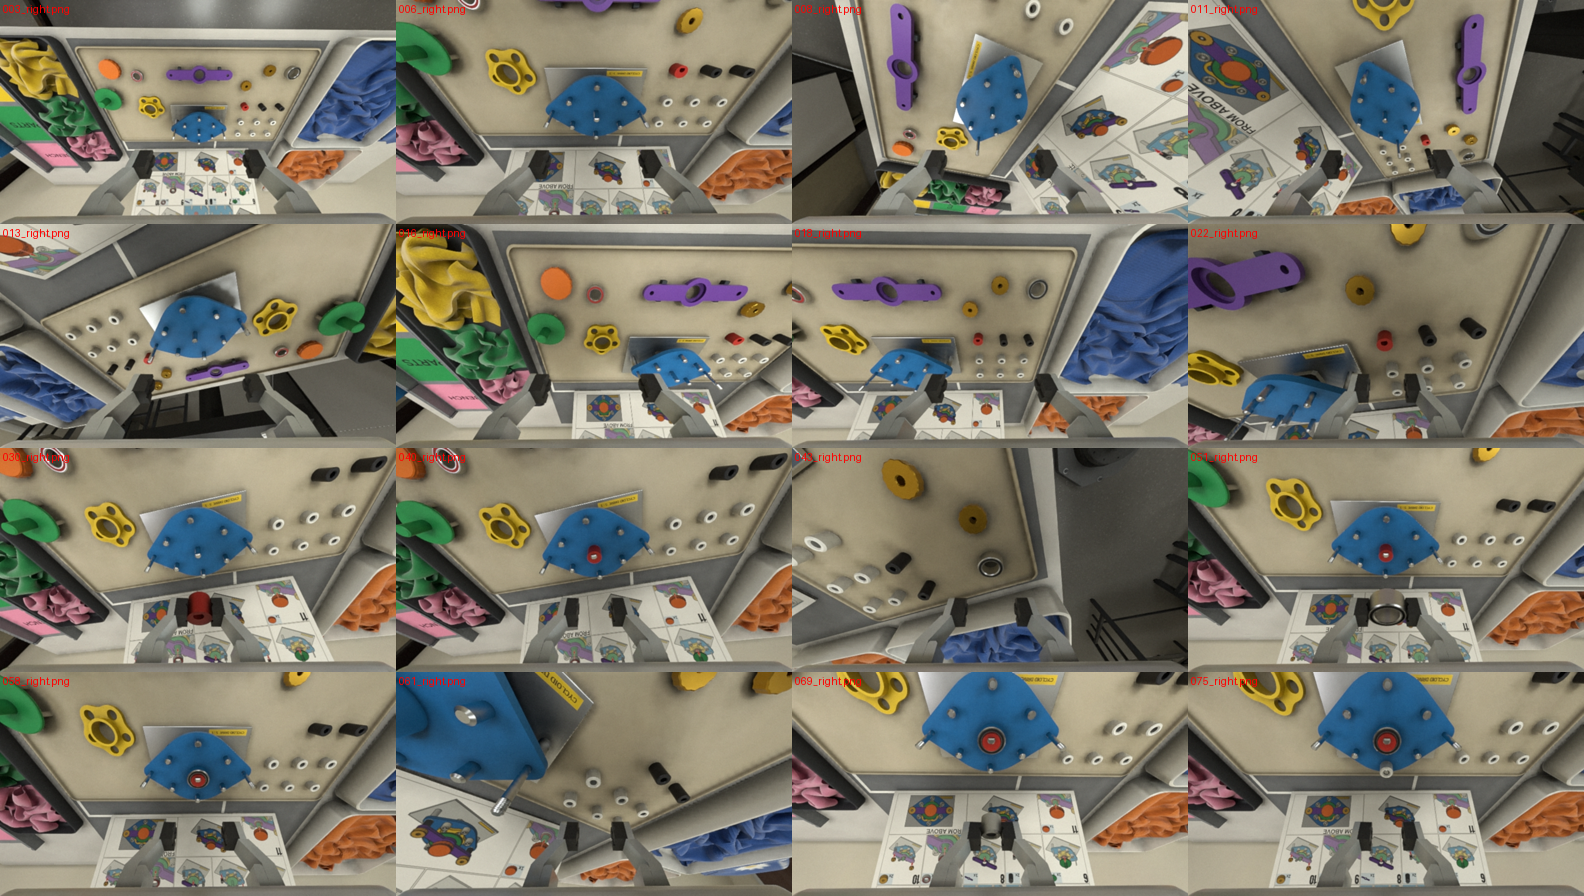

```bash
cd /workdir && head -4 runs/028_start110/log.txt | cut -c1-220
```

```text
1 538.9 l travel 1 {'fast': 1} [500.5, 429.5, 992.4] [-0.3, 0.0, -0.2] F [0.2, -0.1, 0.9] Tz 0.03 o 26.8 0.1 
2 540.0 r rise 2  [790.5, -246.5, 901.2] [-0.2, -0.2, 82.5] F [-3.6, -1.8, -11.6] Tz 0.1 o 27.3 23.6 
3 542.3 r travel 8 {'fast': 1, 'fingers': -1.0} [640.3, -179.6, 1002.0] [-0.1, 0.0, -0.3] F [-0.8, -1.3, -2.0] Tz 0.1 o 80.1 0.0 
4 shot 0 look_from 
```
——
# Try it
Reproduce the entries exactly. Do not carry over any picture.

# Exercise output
```bash
cd /workdir && head -4 runs/028_start110/log.txt | cut -c1-220
```

```text
1 538.9 l travel 1 {'fast': 1} [500.5, 429.5, 992.4] [-0.3, 0.0, -0.2] F [0.2, -0.1, 0.9] Tz 0.03 o 26.8 0.1 
2 540.0 r rise 2  [790.5, -246.5, 901.2] [-0.2, -0.2, 82.5] F [-3.6, -1.8, -11.6] Tz 0.1 o 27.3 23.6 
3 542.3 r travel 8 {'fast': 1, 'fingers': -1.0} [640.3, -179.6, 1002.0] [-0.1, 0.0, -0.3] F [-0.8, -1.3, -2.0] Tz 0.1 o 80.1 0.0 
4 shot 0 look_from 
```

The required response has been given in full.